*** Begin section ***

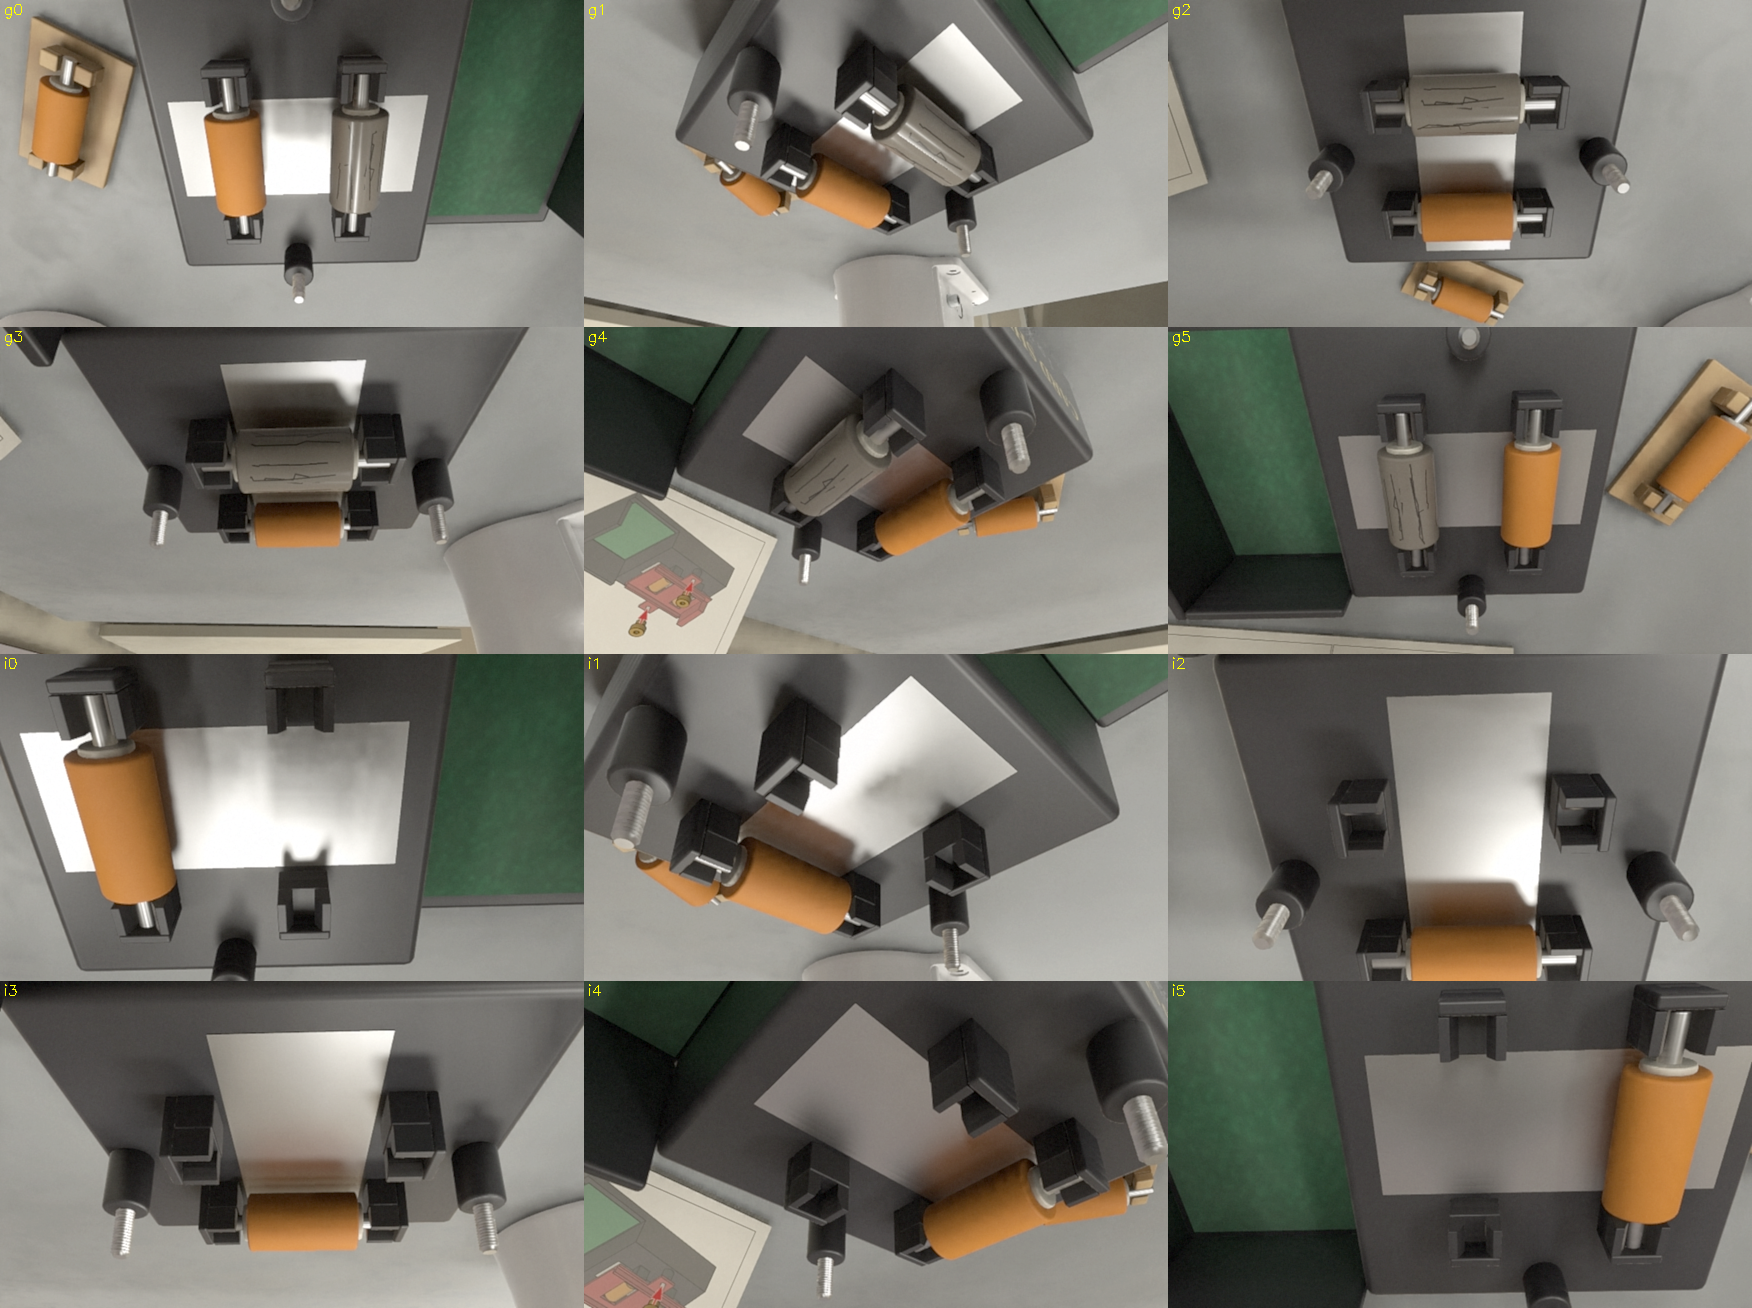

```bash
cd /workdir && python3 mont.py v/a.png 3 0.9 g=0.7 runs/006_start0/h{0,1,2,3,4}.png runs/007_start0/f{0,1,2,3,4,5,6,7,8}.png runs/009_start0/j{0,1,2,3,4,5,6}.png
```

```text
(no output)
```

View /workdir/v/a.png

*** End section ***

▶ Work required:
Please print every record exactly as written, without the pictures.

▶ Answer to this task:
```bash
cd /workdir && python3 mont.py v/a.png 3 0.9 g=0.7 runs/006_start0/h{0,1,2,3,4}.png runs/007_start0/f{0,1,2,3,4,5,6,7,8}.png runs/009_start0/j{0,1,2,3,4,5,6}.png
```

```text
(no output)
```

View /workdir/v/a.png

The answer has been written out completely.